İktidar cephesi, sarsılarak ve sarsıntıları artarak aşağıya doğru seyreden bir hava aracını andırıyor. Ani ve kısa süreli yükselme anları dışında bu seyirde bir değişim yok. Onları da genel olarak kimi anlık hava dalgaları sağlıyor. Bu anlar, duyguları tahrik eden, değerleri siyasallaştıran kesitlerle karşımıza çıkıyor. Cumhur ittifakı, Ayasoyfa, beka ideolojisi ve milliyetçiliğin derinleşmesi gibi unsurlarla gelen ya da gelecek sıçramalardan medet umuyor. Süreklilik hayali kuruyor.
İktidar alanı ne denli durağansa, buna karşılık muhalefet sahası da o denli hareketli.
Nitekim araştırmaların önemli bulgularından birisi, yeni siyasi partilerin varlığının daha çok hissettirmeye başlaması. Bu çıkışın oranları henüz düşük olmakla birlikte, düne göre oldukça yüksek ve artış istikrarlı. Babacan ve Davutoğlu’nun görünürlükleri ve eleştirilerinin artması iktidarı sanıldığından daha çok örseliyor. Yüzde 1,5, 2’lik oy oranlarının, önümüzdeki dönemde, sert girdiler eşliğinde, hızla ikili hanelere yaklaşması pek şaşırtıcı bir gelişme olmaz.
Ancak muhalif alanda en önemli unsur ve taşıyıcı güç, şüphe yok ki, CHP’dir. Ana muhalefet partisi, her şeyden önce, 2019 yerel seçimlerinde ulaştığı oy oranından geriye düşmüyor. Anketlerde oy ortalaması, yüzde 28-30 arasında değişiyor. Bu, mevcut siyasi iklimde daha da artmaya açık bir oran. Geleneksel olarak, yaşam biçimi kavgasında kendisini laik cephenin temsilci olmaya hasreden, siyaset üretiminde itirazın ötesine geçmeyen çatışmacı CHP politikalarının, bugün itibariyle önemli ölçüde geride kaldığı söylenebilir. Kılıçdaroğlu’nun varlığı ve politikaları bu değişimde önemli bir etken. CHP liderinin hedefi AKP tarafından boşaltılan merkez alana girip, orada kimlikler üstü siyaset, ve ortalama bir söylem üretmek olarak tanımlanabilir. Toplumsal ve siyasi merkezin yeniden inşası, yeni toplumsal dalganın itici gücü olarak ele alınırsa, CHP doğru bir rota tuturmuş görünüyor. Bu siyasi parti farkında ya da değil, son 20 yılın, özellikle AK Parti’nin pozitif evresinin beslediği, sosyolojik bir girdiden, toplumdaki değer sentezi dalgasından, “kişi dünyasında (seküler, dindar, milliyetçi, vs) değer çoklaşması eğilimi”nden de istifade ediyor.
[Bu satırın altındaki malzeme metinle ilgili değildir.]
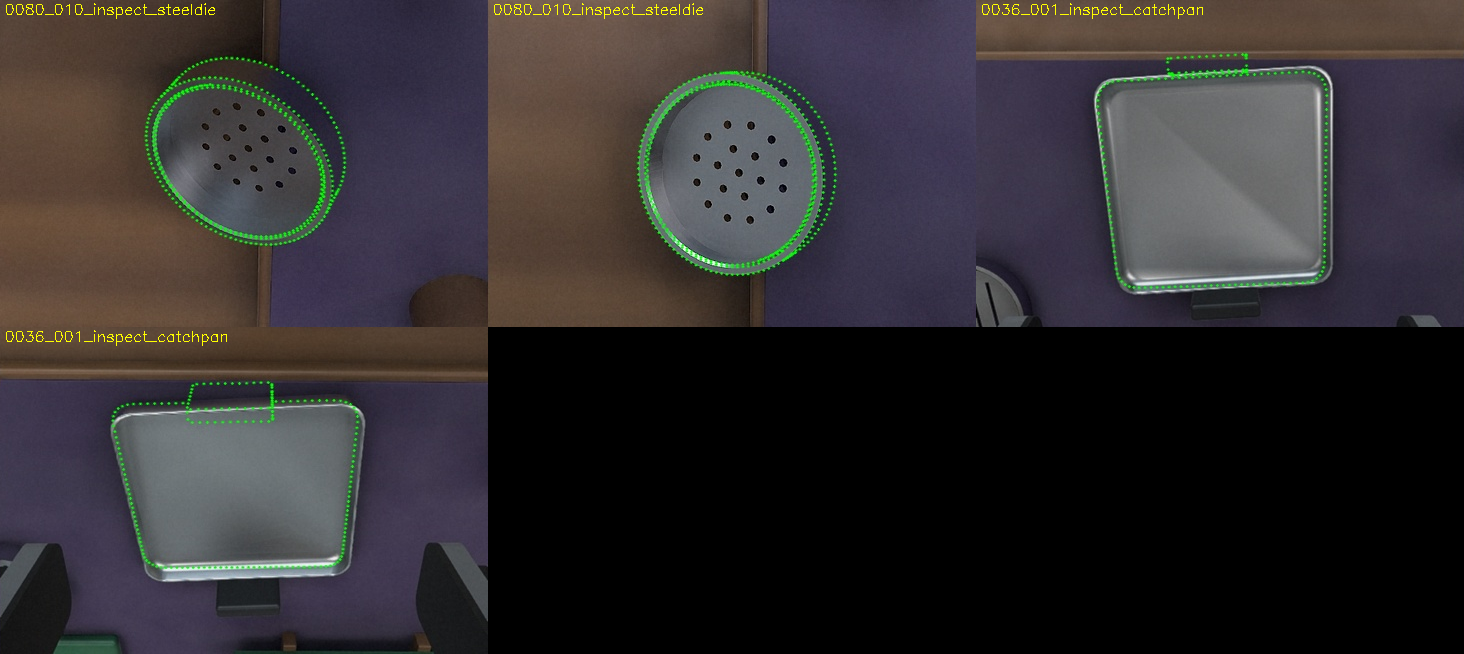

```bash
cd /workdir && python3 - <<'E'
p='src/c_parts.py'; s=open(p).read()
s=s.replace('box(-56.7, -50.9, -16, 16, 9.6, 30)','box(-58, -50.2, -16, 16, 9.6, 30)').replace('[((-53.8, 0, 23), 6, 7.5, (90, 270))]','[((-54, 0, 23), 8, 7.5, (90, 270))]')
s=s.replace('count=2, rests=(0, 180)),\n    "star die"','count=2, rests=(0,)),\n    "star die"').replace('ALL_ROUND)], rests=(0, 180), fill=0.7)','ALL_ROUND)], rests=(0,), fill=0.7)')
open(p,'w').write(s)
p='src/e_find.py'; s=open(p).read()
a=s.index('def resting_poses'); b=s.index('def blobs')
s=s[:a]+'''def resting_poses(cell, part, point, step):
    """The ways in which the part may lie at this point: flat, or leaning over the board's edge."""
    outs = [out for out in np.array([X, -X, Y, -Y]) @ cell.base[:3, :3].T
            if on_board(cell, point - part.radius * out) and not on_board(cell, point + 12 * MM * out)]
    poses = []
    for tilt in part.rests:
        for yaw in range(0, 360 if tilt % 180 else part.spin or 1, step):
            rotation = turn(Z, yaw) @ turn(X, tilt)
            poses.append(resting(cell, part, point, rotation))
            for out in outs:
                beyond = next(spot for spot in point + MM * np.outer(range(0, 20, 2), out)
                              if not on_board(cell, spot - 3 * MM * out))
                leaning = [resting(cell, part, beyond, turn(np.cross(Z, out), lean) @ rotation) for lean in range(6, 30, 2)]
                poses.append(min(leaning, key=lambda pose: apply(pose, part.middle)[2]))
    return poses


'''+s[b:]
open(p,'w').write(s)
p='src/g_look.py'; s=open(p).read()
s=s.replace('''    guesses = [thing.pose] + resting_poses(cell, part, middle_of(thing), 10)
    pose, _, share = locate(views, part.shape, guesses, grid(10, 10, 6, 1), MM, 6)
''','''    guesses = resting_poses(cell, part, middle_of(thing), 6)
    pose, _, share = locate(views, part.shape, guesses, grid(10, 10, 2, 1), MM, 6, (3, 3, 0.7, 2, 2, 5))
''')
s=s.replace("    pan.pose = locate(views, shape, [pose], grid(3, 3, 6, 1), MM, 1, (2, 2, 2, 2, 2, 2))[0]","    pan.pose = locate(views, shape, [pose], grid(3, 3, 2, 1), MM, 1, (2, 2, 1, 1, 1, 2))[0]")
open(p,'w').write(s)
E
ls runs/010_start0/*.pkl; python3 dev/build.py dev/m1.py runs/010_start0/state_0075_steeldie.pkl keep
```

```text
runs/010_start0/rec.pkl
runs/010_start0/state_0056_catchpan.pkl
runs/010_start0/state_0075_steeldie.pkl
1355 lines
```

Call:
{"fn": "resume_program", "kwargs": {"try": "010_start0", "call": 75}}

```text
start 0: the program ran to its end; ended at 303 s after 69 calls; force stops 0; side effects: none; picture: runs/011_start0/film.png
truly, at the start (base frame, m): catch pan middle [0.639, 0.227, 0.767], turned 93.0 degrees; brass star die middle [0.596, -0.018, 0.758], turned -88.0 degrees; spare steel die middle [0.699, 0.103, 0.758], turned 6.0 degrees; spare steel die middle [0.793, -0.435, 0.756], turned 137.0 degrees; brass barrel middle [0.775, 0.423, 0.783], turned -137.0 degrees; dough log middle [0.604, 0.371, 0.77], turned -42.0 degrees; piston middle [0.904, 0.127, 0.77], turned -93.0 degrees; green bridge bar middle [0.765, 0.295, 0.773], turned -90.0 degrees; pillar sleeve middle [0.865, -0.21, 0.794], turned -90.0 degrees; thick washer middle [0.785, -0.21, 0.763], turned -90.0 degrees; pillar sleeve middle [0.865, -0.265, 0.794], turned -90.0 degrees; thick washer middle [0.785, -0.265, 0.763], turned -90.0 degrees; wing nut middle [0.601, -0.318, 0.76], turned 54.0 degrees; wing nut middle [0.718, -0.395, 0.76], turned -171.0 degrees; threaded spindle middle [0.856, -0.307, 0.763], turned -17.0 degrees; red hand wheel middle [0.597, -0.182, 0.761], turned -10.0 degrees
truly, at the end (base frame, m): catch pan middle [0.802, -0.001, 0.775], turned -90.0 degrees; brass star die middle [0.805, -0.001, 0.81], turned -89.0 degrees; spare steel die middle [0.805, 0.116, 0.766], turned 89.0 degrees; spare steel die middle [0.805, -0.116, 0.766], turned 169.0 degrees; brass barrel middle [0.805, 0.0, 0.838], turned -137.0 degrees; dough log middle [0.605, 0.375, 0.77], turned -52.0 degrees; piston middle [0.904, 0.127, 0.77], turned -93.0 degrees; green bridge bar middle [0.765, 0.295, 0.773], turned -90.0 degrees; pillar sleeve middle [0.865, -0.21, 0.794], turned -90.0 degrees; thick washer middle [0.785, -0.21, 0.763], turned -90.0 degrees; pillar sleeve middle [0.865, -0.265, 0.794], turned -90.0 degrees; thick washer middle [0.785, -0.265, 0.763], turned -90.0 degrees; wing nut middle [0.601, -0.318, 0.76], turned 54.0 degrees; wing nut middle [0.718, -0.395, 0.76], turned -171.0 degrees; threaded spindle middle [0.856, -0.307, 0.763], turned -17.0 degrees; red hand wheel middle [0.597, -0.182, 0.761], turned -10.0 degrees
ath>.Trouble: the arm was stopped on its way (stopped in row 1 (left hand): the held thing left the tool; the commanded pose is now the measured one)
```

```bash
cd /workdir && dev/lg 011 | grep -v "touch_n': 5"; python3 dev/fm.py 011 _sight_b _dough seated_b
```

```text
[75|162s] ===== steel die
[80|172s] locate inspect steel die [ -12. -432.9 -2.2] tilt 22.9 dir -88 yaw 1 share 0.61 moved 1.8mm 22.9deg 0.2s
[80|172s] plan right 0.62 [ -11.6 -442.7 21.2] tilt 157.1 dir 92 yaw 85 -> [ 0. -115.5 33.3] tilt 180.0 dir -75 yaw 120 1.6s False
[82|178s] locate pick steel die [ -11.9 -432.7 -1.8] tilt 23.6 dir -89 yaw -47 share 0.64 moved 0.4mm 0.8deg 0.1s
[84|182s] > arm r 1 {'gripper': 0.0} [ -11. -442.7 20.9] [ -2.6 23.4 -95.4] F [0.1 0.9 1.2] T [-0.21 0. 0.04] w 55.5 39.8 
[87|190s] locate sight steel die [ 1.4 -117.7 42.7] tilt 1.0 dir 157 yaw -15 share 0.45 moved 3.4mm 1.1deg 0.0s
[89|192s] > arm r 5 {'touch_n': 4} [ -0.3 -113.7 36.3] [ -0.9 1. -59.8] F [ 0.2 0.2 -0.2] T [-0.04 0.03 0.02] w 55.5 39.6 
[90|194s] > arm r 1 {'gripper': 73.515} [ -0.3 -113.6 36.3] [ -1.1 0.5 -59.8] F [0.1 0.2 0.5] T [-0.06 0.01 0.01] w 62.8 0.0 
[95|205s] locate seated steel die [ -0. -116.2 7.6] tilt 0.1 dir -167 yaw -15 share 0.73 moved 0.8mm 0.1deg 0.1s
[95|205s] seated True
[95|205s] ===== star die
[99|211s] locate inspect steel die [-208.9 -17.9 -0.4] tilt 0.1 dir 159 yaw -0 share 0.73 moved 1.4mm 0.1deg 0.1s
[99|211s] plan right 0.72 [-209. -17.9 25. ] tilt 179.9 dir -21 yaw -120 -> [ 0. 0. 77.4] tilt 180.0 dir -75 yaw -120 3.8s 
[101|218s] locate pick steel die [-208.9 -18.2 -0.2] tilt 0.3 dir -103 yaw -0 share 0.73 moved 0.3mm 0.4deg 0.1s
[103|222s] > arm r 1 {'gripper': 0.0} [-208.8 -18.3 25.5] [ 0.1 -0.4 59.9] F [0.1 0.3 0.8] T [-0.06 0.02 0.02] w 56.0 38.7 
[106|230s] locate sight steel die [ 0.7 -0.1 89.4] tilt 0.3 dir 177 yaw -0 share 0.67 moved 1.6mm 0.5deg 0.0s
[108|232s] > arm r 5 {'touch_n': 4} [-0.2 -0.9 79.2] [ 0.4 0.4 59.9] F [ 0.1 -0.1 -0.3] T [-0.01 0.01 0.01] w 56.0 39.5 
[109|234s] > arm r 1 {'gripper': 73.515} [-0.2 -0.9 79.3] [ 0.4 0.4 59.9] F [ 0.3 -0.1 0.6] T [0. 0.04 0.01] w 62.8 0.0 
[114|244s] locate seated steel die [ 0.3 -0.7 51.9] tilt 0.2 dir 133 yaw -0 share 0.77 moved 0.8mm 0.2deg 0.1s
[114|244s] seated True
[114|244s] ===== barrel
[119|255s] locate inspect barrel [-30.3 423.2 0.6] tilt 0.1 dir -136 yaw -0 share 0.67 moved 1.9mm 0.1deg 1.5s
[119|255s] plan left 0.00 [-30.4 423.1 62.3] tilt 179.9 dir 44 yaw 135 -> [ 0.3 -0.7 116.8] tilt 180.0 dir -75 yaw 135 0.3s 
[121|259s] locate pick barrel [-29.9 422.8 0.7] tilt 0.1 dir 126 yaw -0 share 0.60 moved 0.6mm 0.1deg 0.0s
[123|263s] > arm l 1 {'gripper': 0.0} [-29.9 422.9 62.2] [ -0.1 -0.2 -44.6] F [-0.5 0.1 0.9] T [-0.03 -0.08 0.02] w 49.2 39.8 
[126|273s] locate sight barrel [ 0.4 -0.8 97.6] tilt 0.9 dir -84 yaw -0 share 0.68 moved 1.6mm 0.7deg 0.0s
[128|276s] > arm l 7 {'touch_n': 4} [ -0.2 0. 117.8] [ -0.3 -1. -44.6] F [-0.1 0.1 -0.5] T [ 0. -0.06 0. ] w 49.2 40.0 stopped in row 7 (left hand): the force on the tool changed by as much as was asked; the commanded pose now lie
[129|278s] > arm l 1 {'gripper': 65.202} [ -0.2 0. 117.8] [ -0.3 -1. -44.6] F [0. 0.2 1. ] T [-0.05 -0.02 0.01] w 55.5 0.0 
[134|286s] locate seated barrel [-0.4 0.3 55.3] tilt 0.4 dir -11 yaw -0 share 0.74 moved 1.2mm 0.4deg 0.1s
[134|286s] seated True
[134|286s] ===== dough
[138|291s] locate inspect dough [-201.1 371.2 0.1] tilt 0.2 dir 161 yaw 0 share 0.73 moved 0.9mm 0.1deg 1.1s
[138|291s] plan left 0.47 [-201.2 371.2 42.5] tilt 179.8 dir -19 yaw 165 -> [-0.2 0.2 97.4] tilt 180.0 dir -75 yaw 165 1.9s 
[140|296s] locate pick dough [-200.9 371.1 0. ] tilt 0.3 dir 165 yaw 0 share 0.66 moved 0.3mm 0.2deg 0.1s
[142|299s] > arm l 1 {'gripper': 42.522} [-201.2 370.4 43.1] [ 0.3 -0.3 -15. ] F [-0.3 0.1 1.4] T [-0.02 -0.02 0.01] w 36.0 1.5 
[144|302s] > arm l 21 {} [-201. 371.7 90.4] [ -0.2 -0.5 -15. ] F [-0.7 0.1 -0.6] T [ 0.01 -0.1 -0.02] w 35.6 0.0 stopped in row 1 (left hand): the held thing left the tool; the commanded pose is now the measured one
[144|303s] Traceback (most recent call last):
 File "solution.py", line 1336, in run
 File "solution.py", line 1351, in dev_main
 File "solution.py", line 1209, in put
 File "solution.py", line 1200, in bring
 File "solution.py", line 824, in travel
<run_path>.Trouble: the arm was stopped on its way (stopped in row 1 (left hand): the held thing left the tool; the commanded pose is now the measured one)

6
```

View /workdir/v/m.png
Yeni siyasi partier yanında, İyi Parti’nin 11-12, HDP’nin 10-11 civarındaki oyuyla muhalefet rakamsal önde bulunuyor.
Ancak siyasi seyir tahmini için iki parti grubunun arasındaki dengeye işaret eden bu rakamlar yeterli değil.
Muhalefetin zaafı ciddi anlamda parçalı olması. Cumhur ittifakı, fikri, siyasi, hatta ideolojik bir birliğe dayanıyor. Muhalif alan siyasi aktörleri ise aralarında çatışan siyasi bakışlara, uyumsuz stratejilere sahipler. Yeni partiler rüştünü ispat peşinde, ittifak, özellikle CHP’ye yakınlaşmak onlar için el yakan konular. CHP-İYİ Parti-SP’den oluşan Millet İttifakı, Cumhur İttifakı karşında, itiraza dayanan karşı ağırlık cephesi oluşturmaktan öteye gidemiyor. Elbette, parlamenter sisteme geri dönüş, ittifak gerekliliği, popülizmi ikame etme, önemli ortak noktalara sahipler. Ancak, ayrışma alanları daha büyük. Bunların en önemlisi malum, Kürt meselesi ve HDP konusu.
O zaman mesele şudur:
İktidar cephenin iniş, muhalefet tarafının çıkış eğiliminin sürdürdüğü bu ortamda, siyasi gelecek, önemli ölçüde muhalefetin nasıl örgütleneceğine bağlıdır. CHP, bunun için, bu alanda taşıyıcıdır.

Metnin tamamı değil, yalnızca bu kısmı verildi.